Suite de House of 1000 corpses, c’est le 2ème film de Rob Zombie qui nous propose de suivre la famille de dégénérés crée par ses soins dans le premier opus.
Force est de constater que l’on est de suite conquis par ce film qui dépasse les espérances des fans de house…Construit comme un road-movie, alors que ce film n’en est pas un, on nous conte ici la traque de la famille par le frère d’un des policiers abattus dans le film précédent.
Sans trop en dévoiler, le film fonctionne selon le principe de la cavale avec confrontation peu après la première moitié du film.

De la même façon que House… apparaissait comme un hommage direct à Texas chainsaw massacre, celui-ci est un hommage au cinéma de genre bien que nombre d’idées originales le parsèment. Difficile de dire de quoi est inspiré telle ou telle scène mais il est un petit goût de déjà vu à l’avalage de pellicule.
Mais la force de ce film sont ses images, il faut avouer que Rob Zombie a tenu compte des excés de son premier film (qui ne nuisaient nullement au charme de ce dernier) pour filmer de façon plus sobre même si le clipage est toujours un peu là.

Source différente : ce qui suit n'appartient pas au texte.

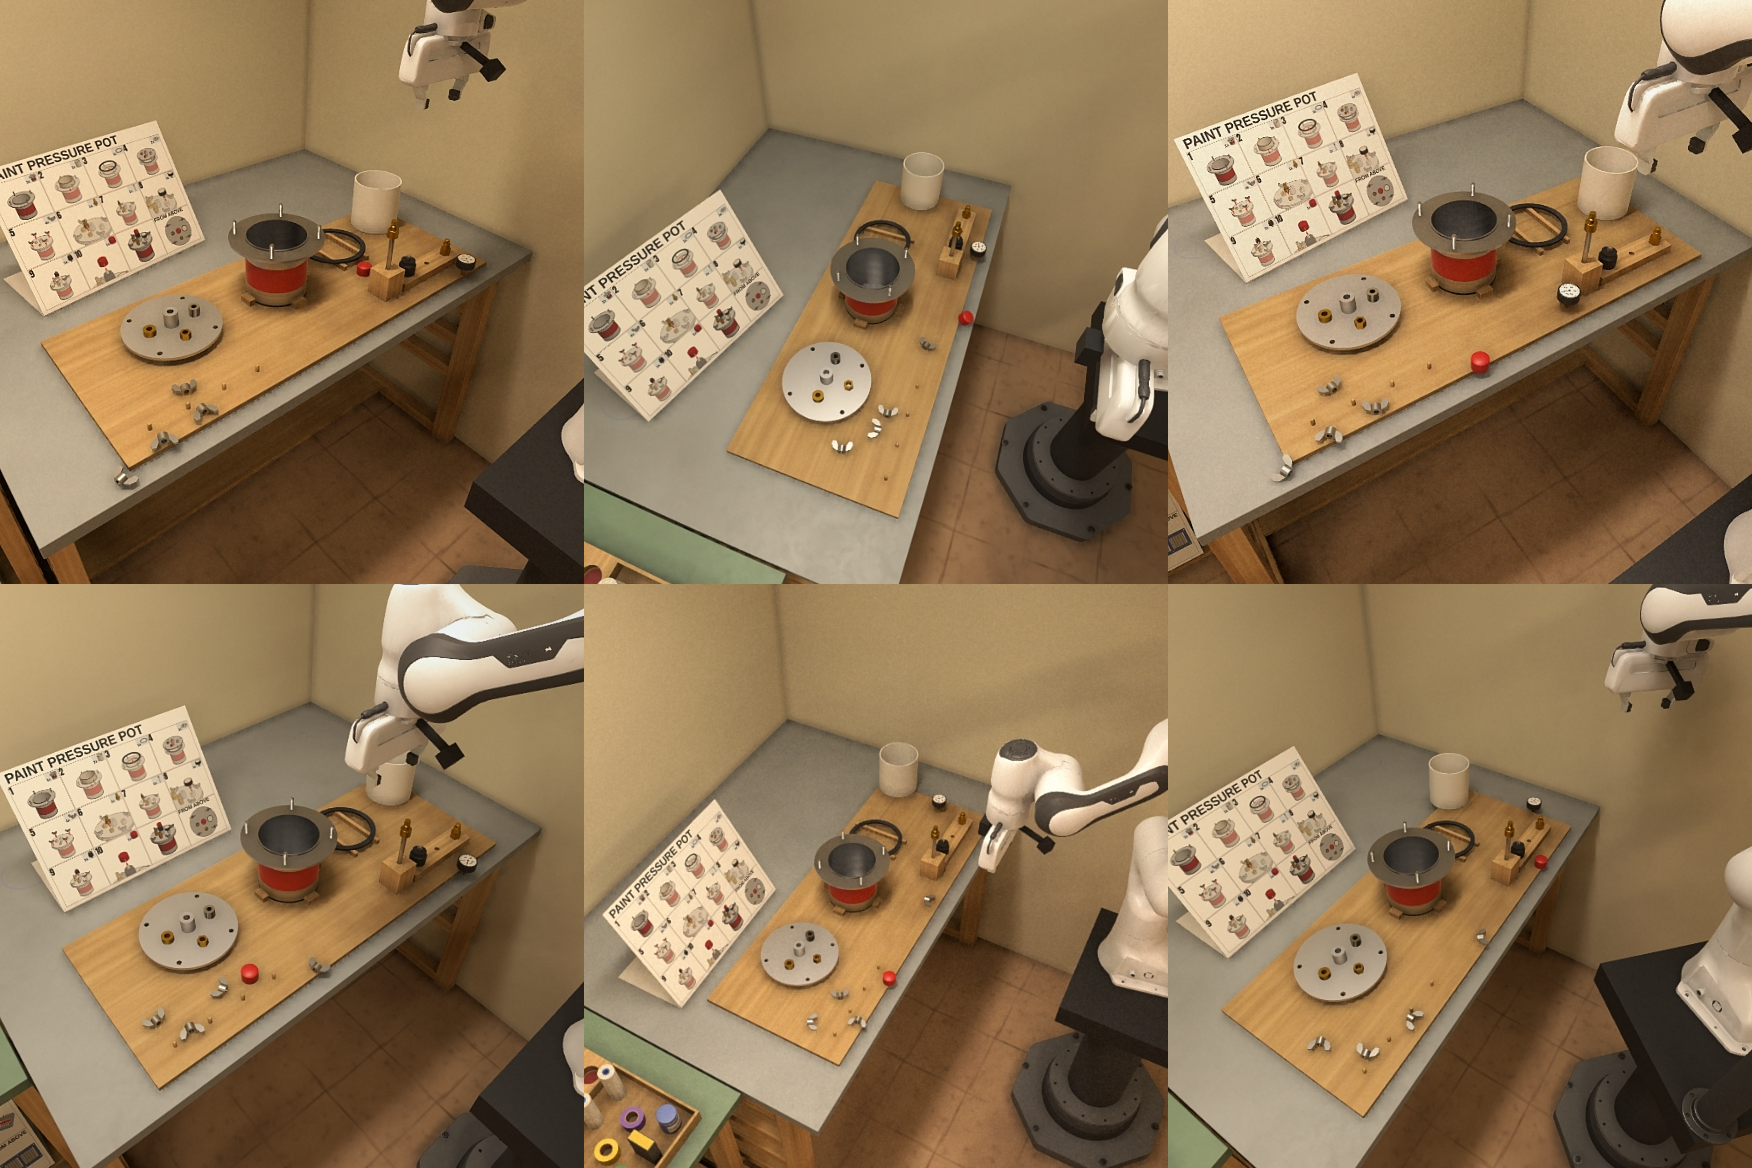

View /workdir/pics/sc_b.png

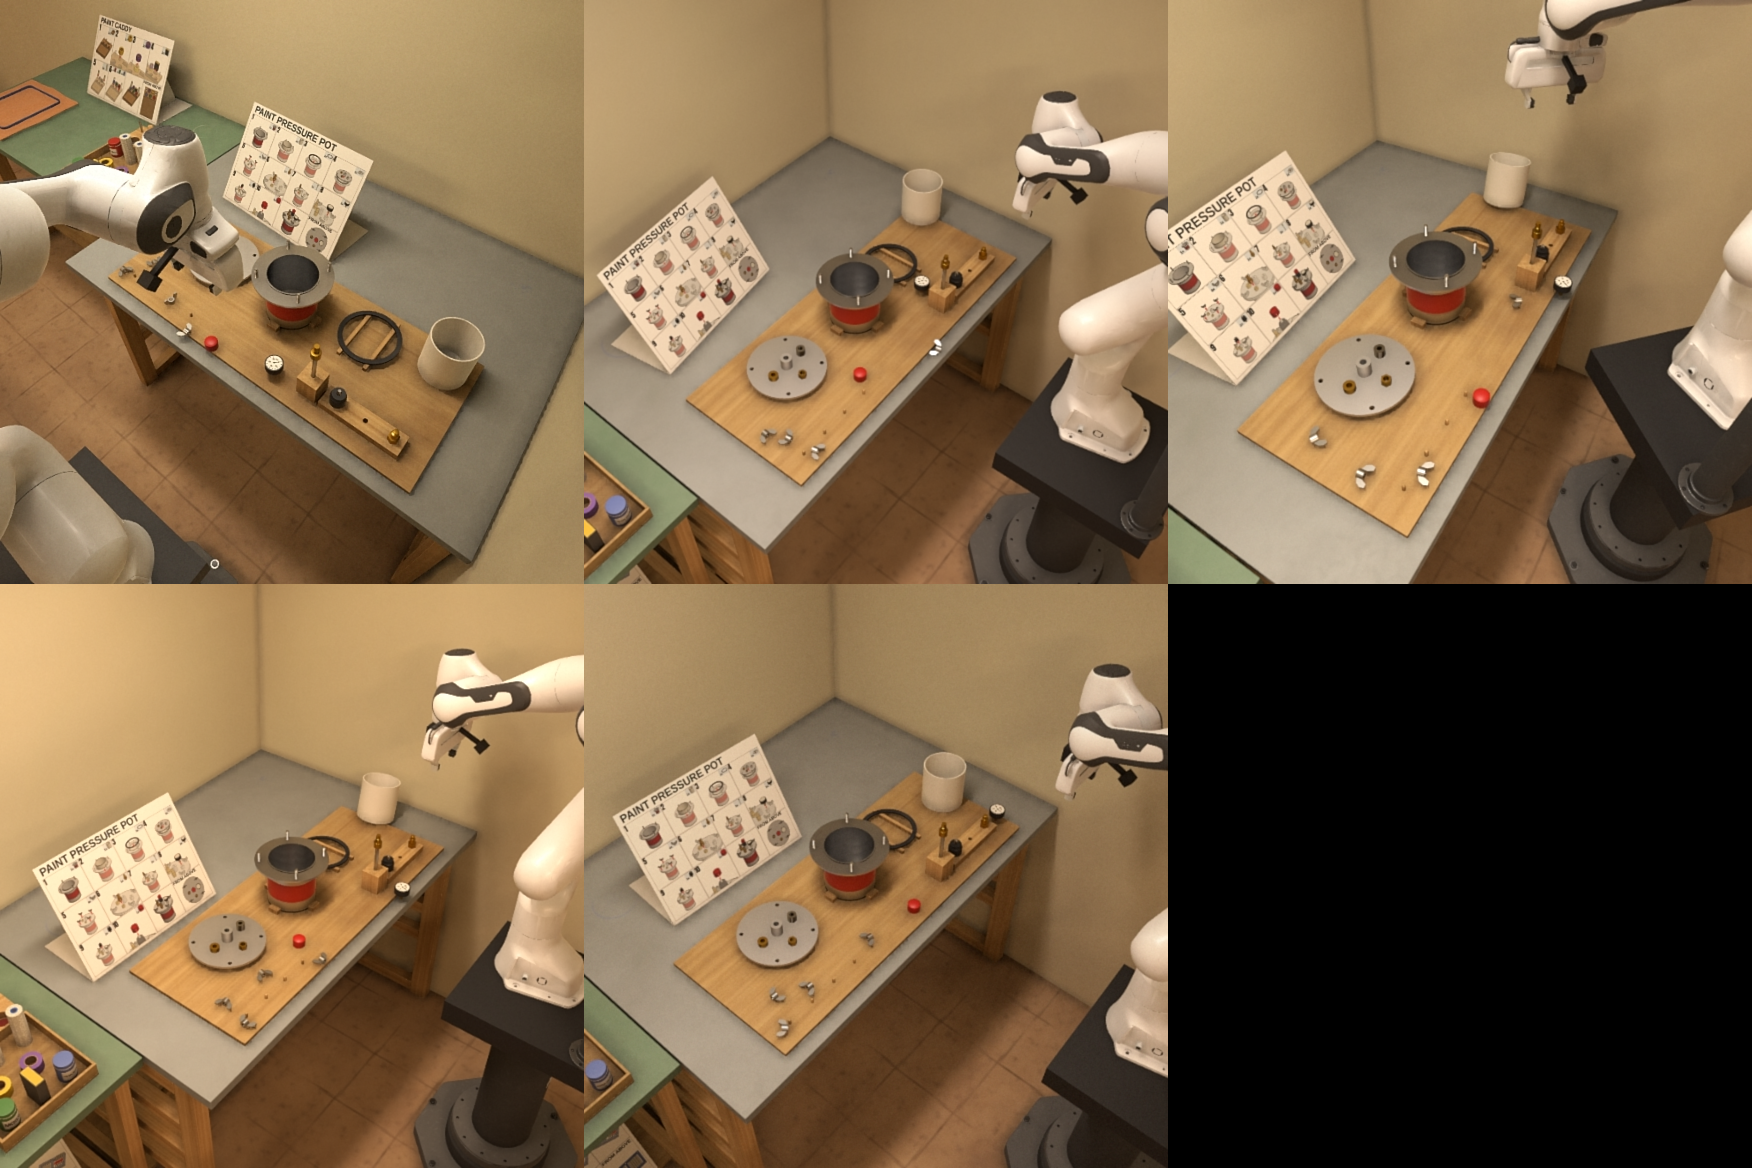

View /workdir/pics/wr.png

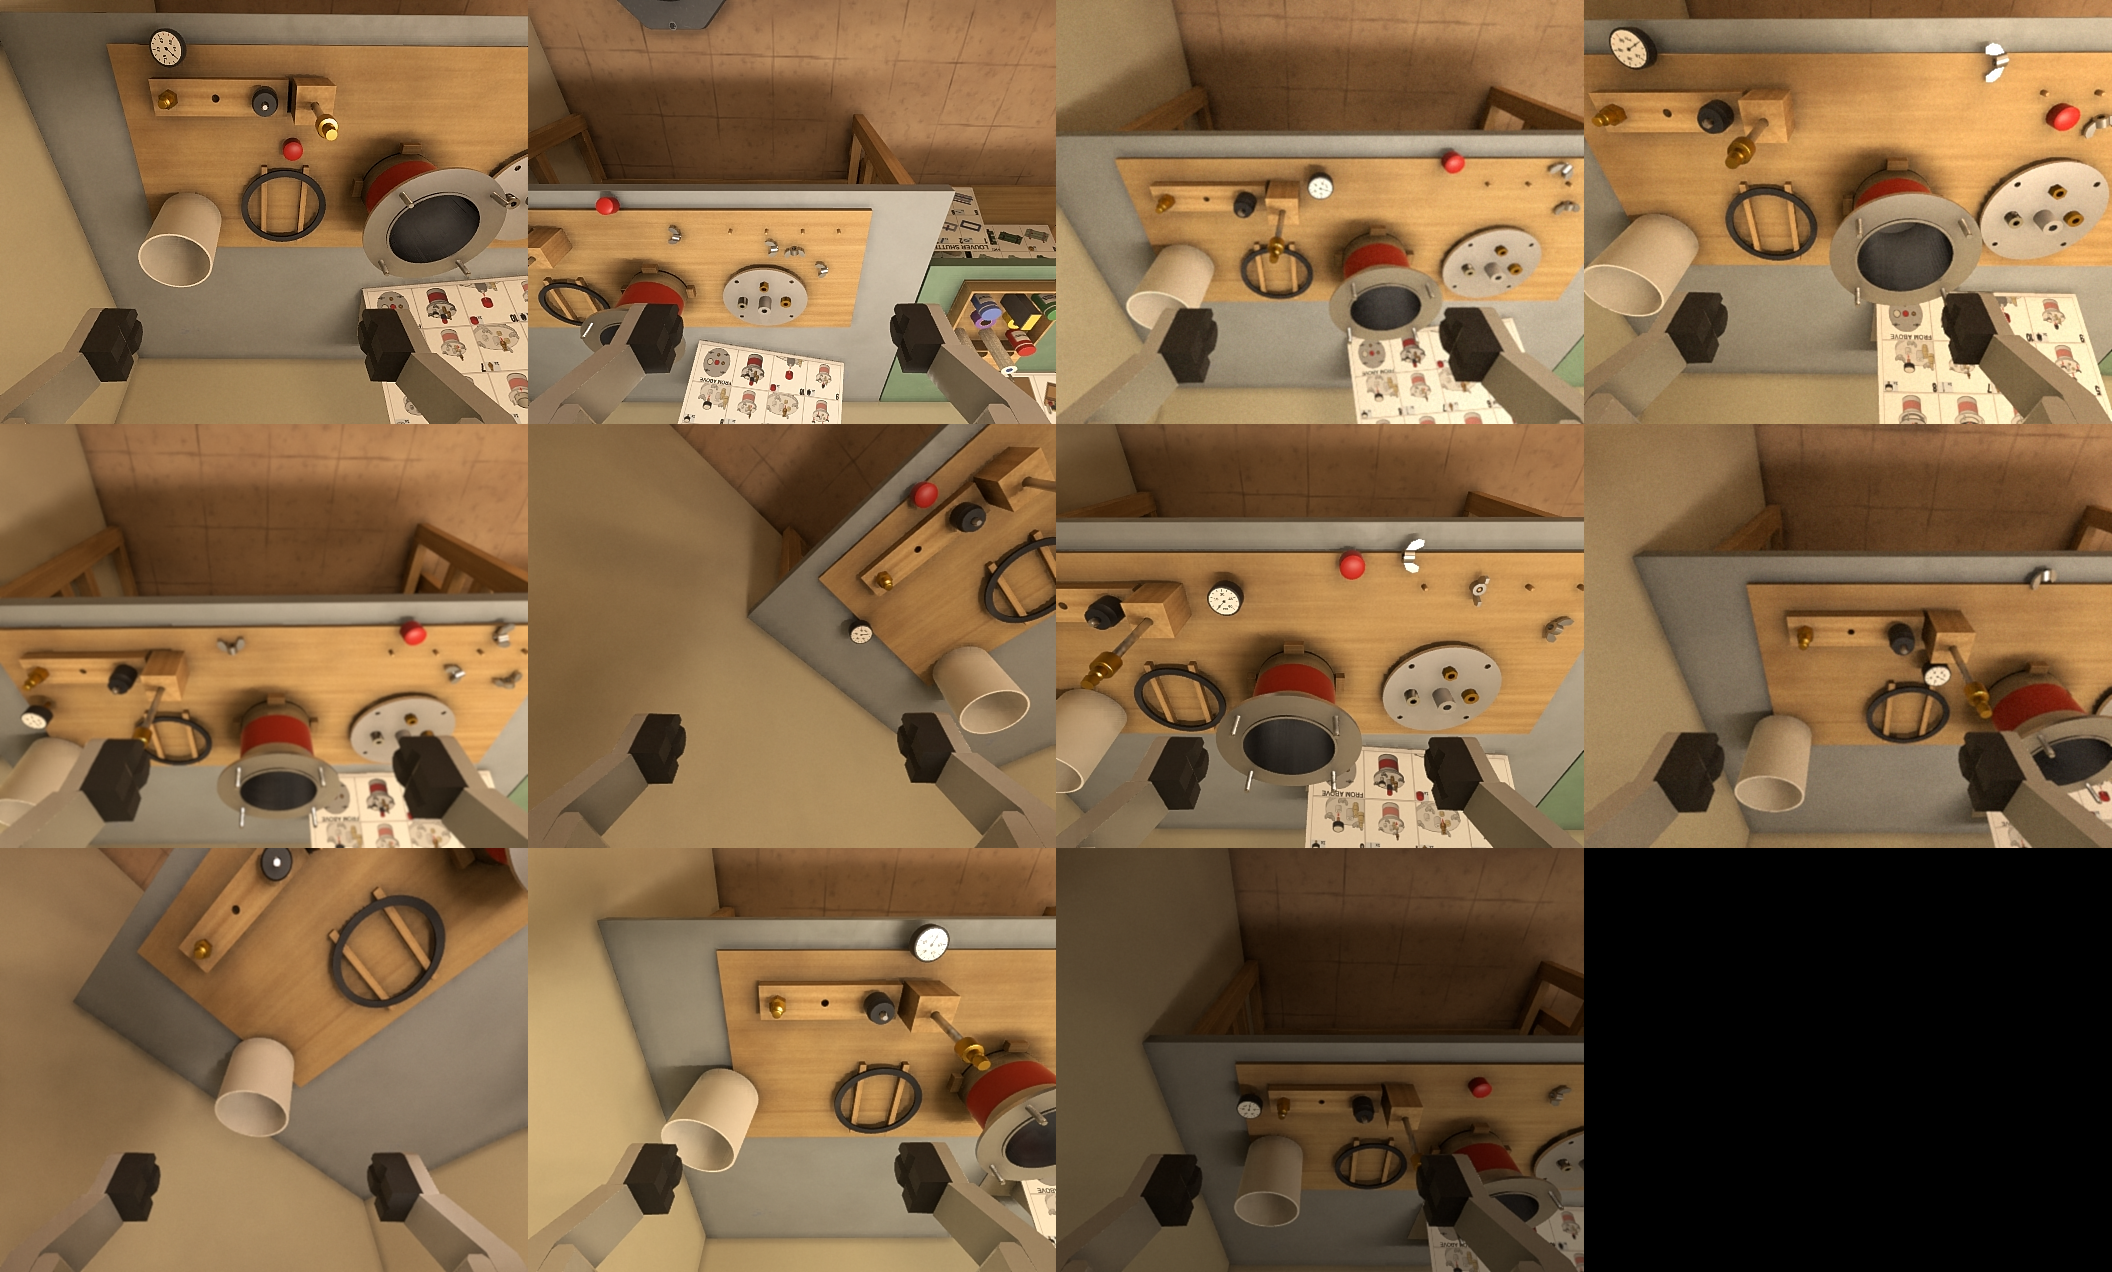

La bande sonore, faite de country, de rock sudiste, faite de pièces rapportés est très bien adaptée et achève le portrait de ces white trash meurtriers. Ce travail de compilation n’est pas sans faire penser à Tarantino (même si beaucoup de gens compilent les BO de nos jours, très peu arrivent à quoi que ce soit d’efficace par ce biais) qui de tous temps s’est évertué à rendre hommage au cinéma qu’il aime ; mais ici l’hommage est créatif, on est loin des emprunts lourdeaux et innombrables de Kill Bill assénés avec naïveté et une lumière d’une propreté insoutenable. Pas d’esthétique playmobil ici et c’est tant mieux, on filme tout de même des tortures, de la cruauté et une vengeance aussi certes mais qui a le mérite d’éveiller en nous une réflexion sur la vendetta et pas un parti pris simpliste.
Ici pas d’amour passé, pas de tendresse bordel et pas d’affection mêlée de respect et de théorie sur les super héros et les tartines, juste cruauté gratuite, vengeance cruelle et pas de manichéisme sur le bien et le mal mais plutôt un embarras certain lorsque « free bird » nous arrache des larmes pour une bande de fils de putes dans un baroud final beau comme on aurait pas pu l’imaginer.
Coup réussi donc pour le Rob, qui me laisse pnser que la sauvegarde du cinéma de genre n’est pas entre les mains de bavards invétérés mais entre celles de brutes inspirés, on retrouve ici ce qui fait la grandeur du cinéma de genre : le respect, l’inventivité, l’audace et cette façon de se positionner en marge de qui plait le plus, cette tendance à parler de qu’il ne faut pas, de l’inutile, de la laideur et d’en faire de belles histoires.
Encore une fois j'en profite pour pisser à la raie des distributeurs qui ne font pas leur travail. Vive l'import, vive le dézonnage, vive moi.